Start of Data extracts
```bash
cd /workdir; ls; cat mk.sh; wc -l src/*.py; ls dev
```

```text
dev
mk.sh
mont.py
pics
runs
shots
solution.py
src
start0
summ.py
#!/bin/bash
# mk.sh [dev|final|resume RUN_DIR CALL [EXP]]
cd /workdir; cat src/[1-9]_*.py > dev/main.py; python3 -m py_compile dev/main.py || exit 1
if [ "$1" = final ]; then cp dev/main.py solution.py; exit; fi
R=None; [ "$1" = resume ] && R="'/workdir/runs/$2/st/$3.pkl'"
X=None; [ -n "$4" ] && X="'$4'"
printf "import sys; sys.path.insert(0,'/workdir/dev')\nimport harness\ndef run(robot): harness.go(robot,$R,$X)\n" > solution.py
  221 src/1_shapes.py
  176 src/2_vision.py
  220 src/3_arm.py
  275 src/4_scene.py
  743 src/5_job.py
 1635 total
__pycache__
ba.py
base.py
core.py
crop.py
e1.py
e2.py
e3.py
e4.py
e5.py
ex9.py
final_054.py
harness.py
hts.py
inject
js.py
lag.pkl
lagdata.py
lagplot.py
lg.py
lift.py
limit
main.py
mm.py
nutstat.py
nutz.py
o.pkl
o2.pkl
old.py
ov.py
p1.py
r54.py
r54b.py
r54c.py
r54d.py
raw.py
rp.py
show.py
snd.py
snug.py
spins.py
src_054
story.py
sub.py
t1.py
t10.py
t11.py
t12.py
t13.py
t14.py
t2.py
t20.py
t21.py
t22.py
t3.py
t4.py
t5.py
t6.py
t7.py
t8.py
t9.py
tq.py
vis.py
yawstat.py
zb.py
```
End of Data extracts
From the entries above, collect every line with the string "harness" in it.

printf "import sys; sys.path.insert(0,'/workdir/dev')\nimport harness\ndef run(robot): harness.go(robot,$R,$X)\n" > solution.py
harness.py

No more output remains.